Акушинцы: то он, как солнце, то, как ненастье, или то он, как вчера, то как сегодня, – говорится о человеке непостоянного нрава. – Сытый – горд. – У него рога выросли, – он загордился. – У него две головы выросли, – он заносчив. – У него спина плотная, – он имеет обеспеченное состояние. – У него внутренность пестрая, – он коварен. Шея короткая, – болтлив. – Мокрый язык, – невоздержен на язык. – Он ходит с брюхом на пастбище, – блюдолиз, ищет, у кого бы пообедать. – Не насмехайся, ветер в рот попадет. – Он такой сосед, что плюнуть в него можно, т. е. так близко живет. – Мирный кинжал – кинжал тупой.
Кюринцы: воткнул иголку, хочет вытащить шило. – Что ты, ястреб, прикидываешься дикой курочкой? – Мне тут какое дело? в стаде нет у меня теленка, в ауле нет у меня тетки. – -Если бы знал, что отец умрет, то отдал бы его за огурцы, – лучше сбыть за бесценок что-либо, чем потерять даром. – Мышь говорит: прогрызть я и шерстяной мешок прогрызу, но кожаный красит мельницу. Муке, на мельнице хранится или в толстых шерстяных мешках или в кожаных: мышь легко прогрызает последние, но говорит, что предпочитает их только за красоту их.
Некоторые поговорки выражают разладицу, существующую между разноплеменными дагестанскими соседями. Жители приморского, плоского Дагестана богаче и в некотором отношении образованнее горцев, но уступают им в энергии. Все относящееся до равнины почитается горцами слабым и изнеженным. Горская поговорка: «умри житель равнины, умри лошадь равнины»! Действительно, и люди и лошади равнины с трудом выдерживают суровые условия горской жизни. Моды и наряды свои горянки заимствуют с равнины, но по бедности не могут придавать своим шалварам тех преувеличенных размеров, которыми отличаются шалвары щеголих равнины. Широкошалварницы! так называют горянки своих соседок, в виде насмешки, но, быть может, с затаенным чувством зависти. Чем далее к западу от моря вглубь гор, тем жители беднее и теснее одеты. Кургузые аварцы, – таковое прозвище придают акушинцы западным соседям своим. Мешечники аварцы, – основано на обыкновении бедных аварцев носить на себе в мешке весь запас дорожного продовольствия. Лаки, самое промышленное племя из числа дагестанских горцев, в виде мелких ремесленников, бродят повсюду. О них говорится: подними любой камень, найдешь под ним лака. Неприязнь свою к лакам соседи выражают поговоркой: если не застанешь лака, то поколоти место, где он сидел. К шиитам горцы-сунниты питают глубокую ненависть; все даже сработанное ими считается ненадежным, откуда акушинская поговорка: шиитом сшитое платье скоро порется.

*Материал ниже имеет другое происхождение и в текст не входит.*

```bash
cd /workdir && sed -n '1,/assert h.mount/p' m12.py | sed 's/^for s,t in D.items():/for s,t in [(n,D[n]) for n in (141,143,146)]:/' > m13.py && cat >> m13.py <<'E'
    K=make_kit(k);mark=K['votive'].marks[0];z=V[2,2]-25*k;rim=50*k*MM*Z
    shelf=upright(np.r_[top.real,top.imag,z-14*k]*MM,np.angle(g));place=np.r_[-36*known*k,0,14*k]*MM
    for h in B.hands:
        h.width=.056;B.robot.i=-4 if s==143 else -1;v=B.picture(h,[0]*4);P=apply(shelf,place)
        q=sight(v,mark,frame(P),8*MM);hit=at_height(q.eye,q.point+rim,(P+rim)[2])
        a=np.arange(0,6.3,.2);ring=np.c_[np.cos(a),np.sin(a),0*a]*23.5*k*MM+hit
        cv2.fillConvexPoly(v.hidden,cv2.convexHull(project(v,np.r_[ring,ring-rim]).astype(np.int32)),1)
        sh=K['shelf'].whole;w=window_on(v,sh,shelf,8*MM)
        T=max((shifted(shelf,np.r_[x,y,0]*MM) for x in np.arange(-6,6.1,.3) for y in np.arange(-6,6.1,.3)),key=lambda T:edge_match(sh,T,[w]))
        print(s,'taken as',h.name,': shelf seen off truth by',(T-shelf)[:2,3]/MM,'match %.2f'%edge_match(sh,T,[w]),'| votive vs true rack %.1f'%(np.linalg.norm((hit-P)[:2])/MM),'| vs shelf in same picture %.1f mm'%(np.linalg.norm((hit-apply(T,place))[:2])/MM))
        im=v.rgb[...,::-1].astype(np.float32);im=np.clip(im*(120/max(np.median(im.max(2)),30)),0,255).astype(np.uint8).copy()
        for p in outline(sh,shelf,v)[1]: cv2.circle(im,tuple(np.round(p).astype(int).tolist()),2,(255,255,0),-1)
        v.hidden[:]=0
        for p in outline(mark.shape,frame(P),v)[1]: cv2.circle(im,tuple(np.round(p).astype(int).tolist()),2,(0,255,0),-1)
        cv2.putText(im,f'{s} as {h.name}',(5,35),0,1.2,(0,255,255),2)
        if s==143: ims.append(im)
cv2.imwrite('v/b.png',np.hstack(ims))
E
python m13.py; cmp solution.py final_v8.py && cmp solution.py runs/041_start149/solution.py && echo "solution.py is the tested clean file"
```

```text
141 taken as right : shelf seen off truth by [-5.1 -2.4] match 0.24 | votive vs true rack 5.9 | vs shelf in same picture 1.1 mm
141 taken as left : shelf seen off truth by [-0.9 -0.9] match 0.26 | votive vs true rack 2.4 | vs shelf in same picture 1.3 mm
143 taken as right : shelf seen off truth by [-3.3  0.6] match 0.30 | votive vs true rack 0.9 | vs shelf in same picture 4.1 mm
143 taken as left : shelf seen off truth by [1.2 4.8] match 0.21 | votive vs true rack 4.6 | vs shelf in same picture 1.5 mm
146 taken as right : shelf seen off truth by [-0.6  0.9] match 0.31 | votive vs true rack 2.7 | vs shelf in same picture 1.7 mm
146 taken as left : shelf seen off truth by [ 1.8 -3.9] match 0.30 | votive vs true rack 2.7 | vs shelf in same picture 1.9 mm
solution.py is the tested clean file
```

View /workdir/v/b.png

В пословицах; как привыкли говорить, обретается мудрость народная. В этом виде, мудрость народная не идет далее нравоучений, общих всем народам, китайцы ли они или французы, негры или чукчи. Дело в том, как эти нравоучения выражены. Иногда придается им весьма оригинальная поэтическая оболочка, – иногда пословицы слагаются с мнемоническою целью, – т. е. с тем, чтобы посредством рифмы или созвучия удобнее запечатлеться в памяти народной. Таковые мнемонические пословицы в переводе являются совершенной бессмыслицей, как напр. всякий Еремей, про себя разумей, или: ешь пирог с грибами, да держи язык за зубами и т. п. Горские пословицы не гоняются ни за рифмой, ни за созвучием и в переводе весьма понятны. Нравоучения, само собою разумеется, разнообразны; многие пословицы проповедуют осторожность, сдержанность, обдуманность, предусмотрительность… Недостатком всех этих качеств сильно грешат горцы. Мало пользы, по-видимому, приносит народу; его мудрость!
Замечательно, что многие горские пословицы представляют почти буквальный перевод русских и других европейских, хотя, конечно, перевода никакого не было.
Жалованному коню в зубы не смотри Абхаз.
На голове вора огонь (на воре шапка горит). Авар.
Упрячу тебя туда, куда ворон костей не заносит. Авар.
Это как бы ворона ворону глаза выклевывала. Авар.
На катящемся камне трава не растет. Авар.
Pierre qui roule n’amasse point de mousse.
Кому пастух люб, люба и собака. Авар. Qui aime Bertrand, aime son chien.
В мешке пики не утаишь. Лак.
Слово без головы и без хвоста. Лак. Sans queue ni tete.
По одеялу ноги протягивай. Акуш.
Я почему там, где у тебя чешется, т. е. сделаю тебе угодное. Акуш. Je le gratterai ou il lui demange.
Кто яму копает, в яму попадает. Кюр.
Не хлеб за брюхом, а брюхо за хлебом ходит. Кюр.
Не плюй в яму, где вода; быт может, придется пить из той ямы. Кюр.
Как ни разноязычны жители Дагестана, но в пословицах они весьма часто друг с другом сходятся. Так напр. понятие, выражаемое нашей пословицей: пуганая ворона куста боится, – на всех горских языках выражается сближением змеи с веревкой.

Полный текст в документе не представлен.